The government ceased its relief support -- 400 grams of rice
and Rp 500 per person per day -- to East Timor refugees last
month. It was the same support the government provided to 1.3
million other refugees throughout the country who were displaced
due to communal conflicts in a number of regions.
The government also offered Rp 500,000 last December for every
East Timorese family who was willing to go home.
Director of International Organizations at the Indonesian
foreign ministry, Marty Natalegawa, told The Jakarta Post in Nusa
Dua on Tuesday that efforts to lessen the burden of the
Indonesian government in supporting the 60,000 East Timor
refugees was not only made by Indonesia but also Australia and
East Timor.
What we need is both immediate and long-term help.
"The fact that the refugees are now in need of food only
attests to the need for lasting solutions," he said.

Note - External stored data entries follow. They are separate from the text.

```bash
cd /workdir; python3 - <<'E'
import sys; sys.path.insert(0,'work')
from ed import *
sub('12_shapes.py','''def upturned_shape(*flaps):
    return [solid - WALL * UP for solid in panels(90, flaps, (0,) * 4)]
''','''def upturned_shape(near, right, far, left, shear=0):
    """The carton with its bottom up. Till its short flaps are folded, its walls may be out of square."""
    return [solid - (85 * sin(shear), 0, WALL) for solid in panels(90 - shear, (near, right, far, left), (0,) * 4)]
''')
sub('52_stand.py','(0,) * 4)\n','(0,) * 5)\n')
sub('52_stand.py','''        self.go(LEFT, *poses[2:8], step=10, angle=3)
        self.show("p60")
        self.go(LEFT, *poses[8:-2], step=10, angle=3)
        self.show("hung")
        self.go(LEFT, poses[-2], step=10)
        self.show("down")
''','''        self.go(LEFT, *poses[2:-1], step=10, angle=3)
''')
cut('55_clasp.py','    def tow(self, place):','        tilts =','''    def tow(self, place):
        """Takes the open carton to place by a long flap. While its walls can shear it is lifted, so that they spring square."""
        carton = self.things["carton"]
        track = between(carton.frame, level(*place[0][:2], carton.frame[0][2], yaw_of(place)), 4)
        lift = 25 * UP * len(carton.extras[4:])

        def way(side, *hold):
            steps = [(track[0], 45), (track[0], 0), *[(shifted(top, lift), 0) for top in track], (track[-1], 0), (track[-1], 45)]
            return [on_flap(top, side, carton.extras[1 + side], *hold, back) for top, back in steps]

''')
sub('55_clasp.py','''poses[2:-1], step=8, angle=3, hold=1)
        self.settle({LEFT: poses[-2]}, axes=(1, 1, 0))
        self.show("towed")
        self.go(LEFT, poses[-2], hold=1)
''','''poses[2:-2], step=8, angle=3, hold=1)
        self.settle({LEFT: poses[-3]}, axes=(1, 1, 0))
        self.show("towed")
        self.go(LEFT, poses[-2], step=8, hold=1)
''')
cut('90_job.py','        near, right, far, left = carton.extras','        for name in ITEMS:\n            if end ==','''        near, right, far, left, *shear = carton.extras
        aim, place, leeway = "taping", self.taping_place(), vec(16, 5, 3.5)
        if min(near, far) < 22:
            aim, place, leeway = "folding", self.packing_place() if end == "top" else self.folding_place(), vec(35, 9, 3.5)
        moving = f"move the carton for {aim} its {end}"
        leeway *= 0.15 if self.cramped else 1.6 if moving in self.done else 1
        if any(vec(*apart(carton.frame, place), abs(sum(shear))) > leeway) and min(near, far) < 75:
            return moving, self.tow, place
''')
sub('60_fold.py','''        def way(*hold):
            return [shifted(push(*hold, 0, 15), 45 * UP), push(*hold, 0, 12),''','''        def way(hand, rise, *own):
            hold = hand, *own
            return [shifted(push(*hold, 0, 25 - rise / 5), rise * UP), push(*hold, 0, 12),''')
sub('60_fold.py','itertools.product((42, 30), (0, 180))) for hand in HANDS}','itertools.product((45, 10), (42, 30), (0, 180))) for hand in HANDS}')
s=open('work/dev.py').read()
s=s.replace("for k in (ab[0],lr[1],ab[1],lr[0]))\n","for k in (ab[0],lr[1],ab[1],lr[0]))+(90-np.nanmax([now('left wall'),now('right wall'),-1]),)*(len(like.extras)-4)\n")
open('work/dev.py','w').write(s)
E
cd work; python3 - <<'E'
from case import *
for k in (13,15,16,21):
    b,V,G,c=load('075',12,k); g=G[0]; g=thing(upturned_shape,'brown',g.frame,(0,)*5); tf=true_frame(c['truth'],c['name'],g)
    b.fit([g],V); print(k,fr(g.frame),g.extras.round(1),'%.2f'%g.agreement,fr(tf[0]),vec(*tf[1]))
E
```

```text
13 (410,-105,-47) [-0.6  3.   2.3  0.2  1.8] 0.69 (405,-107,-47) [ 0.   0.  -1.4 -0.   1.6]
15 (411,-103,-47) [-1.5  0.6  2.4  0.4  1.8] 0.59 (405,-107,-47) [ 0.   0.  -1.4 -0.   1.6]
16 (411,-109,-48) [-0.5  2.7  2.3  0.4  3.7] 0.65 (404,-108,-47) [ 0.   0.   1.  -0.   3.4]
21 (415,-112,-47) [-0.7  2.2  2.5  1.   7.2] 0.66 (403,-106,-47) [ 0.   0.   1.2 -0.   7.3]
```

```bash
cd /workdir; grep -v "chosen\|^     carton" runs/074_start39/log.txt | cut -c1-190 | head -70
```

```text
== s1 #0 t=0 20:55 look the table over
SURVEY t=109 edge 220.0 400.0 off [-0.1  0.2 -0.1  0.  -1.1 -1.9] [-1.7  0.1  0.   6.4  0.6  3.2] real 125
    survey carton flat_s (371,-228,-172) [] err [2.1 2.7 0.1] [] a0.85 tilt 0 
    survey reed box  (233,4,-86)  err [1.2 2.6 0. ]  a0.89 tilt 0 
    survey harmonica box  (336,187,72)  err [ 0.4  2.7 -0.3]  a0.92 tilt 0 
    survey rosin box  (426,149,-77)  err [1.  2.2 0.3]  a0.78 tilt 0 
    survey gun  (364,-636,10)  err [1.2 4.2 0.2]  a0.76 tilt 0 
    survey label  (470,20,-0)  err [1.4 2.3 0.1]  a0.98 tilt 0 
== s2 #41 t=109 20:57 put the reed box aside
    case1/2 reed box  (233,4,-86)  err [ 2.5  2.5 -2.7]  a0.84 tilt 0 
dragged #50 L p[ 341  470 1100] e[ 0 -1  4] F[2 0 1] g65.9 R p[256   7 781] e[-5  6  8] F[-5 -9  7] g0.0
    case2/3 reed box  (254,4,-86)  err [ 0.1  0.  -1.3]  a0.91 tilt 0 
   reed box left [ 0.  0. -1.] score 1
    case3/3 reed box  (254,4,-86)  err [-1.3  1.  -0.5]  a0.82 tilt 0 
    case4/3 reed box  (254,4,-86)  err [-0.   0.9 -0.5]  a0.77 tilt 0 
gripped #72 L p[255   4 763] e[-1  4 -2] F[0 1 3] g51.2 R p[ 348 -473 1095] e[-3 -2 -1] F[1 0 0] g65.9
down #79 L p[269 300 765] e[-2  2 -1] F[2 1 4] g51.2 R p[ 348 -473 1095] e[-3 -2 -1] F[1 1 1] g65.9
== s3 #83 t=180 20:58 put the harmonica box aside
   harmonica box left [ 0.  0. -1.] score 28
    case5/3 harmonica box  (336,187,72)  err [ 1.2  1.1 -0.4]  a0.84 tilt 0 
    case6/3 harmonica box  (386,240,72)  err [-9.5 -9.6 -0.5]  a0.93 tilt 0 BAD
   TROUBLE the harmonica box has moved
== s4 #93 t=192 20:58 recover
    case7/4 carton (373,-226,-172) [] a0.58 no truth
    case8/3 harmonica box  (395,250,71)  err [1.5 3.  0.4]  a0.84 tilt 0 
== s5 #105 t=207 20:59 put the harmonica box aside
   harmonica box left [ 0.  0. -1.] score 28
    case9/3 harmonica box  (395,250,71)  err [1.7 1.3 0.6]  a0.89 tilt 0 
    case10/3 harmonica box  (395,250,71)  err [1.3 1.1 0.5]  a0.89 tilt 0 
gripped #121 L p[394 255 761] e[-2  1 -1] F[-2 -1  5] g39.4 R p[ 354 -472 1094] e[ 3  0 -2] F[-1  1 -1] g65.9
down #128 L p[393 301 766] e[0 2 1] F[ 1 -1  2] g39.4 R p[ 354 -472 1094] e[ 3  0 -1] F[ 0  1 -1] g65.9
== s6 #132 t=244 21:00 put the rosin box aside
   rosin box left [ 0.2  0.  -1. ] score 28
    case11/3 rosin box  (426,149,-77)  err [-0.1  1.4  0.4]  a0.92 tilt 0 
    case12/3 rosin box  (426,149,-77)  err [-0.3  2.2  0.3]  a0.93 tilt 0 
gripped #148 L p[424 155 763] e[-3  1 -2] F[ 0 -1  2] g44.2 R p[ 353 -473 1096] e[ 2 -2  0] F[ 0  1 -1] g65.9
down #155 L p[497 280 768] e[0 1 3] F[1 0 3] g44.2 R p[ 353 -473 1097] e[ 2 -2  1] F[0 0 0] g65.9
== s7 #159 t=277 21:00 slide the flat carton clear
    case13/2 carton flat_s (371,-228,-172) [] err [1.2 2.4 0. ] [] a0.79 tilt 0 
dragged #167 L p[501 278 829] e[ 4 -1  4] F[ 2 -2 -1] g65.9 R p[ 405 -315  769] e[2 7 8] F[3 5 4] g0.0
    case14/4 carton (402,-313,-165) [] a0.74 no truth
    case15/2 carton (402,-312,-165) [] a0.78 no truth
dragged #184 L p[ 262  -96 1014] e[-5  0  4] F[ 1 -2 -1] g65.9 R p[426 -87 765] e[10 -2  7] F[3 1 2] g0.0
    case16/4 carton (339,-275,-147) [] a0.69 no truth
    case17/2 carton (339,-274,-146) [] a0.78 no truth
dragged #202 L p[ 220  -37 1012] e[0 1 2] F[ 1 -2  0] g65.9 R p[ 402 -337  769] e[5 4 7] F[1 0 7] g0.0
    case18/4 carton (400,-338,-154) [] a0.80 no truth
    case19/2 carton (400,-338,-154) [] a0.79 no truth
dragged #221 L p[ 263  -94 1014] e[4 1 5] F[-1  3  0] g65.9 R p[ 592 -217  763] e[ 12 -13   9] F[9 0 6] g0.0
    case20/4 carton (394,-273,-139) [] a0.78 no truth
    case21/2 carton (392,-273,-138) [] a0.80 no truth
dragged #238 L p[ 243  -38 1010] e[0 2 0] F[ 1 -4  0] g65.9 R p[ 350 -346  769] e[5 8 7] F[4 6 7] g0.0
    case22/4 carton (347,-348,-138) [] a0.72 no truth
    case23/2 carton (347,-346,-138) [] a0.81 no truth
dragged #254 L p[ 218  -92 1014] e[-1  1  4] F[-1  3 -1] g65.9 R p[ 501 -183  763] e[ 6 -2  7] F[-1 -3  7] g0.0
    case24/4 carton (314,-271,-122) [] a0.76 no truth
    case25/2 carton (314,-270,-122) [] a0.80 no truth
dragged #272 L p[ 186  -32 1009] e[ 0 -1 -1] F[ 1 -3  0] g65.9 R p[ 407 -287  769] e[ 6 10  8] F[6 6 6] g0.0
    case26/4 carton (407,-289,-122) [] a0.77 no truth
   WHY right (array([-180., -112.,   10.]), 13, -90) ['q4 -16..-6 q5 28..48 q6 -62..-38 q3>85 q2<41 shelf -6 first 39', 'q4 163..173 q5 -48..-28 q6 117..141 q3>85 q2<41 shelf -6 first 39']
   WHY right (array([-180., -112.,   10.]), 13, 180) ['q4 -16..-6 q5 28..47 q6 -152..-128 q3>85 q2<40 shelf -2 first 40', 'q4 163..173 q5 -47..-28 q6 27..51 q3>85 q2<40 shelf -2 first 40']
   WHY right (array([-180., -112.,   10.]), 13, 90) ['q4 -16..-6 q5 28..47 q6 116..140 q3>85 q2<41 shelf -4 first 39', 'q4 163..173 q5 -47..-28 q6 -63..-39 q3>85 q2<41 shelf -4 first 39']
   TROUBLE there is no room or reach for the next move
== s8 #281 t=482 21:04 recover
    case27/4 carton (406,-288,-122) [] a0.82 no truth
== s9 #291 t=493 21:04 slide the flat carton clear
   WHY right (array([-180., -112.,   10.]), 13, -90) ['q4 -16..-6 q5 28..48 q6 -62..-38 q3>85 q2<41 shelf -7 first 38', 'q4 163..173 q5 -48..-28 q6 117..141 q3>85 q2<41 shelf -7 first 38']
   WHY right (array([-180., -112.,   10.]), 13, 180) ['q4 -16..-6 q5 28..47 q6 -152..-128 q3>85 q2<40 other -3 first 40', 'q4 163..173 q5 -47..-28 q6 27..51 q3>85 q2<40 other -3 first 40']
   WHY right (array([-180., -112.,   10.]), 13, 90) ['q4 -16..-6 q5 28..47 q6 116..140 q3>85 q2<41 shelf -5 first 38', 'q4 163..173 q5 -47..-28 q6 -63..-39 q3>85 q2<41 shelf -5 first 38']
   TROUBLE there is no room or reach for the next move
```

Separately, Australian foreign minister Alexander Downer
announced on Tuesday that the Australian government would provide
A$8.5 million to help Indonesia support its refugees through
various UN agencies and non-governmental organizations.
Australia will also contribute A$6.6 million to assist
Indonesia and the United Nations to find lasting solutions for
East Timor refugees.
About 200,000 refugees have returned to East Timor since 1999.
Some said they were still waiting for their pension payments from
the Indonesian government. Others said they were concerned about
their security when they go home to East Timor. UN refugee staff
said last month that economic factors, not security concerns,
were behind their reluctance to go home.
Horta said he fully supported the Indonesian government's plan
to close the refugee centers for the East Timorese.
He said he believed there had been a manipulation of relief
support by certain refugees.
There were those who had gone home and then returned to West
Timor up to three times to take advantage of the relief support,"
he said.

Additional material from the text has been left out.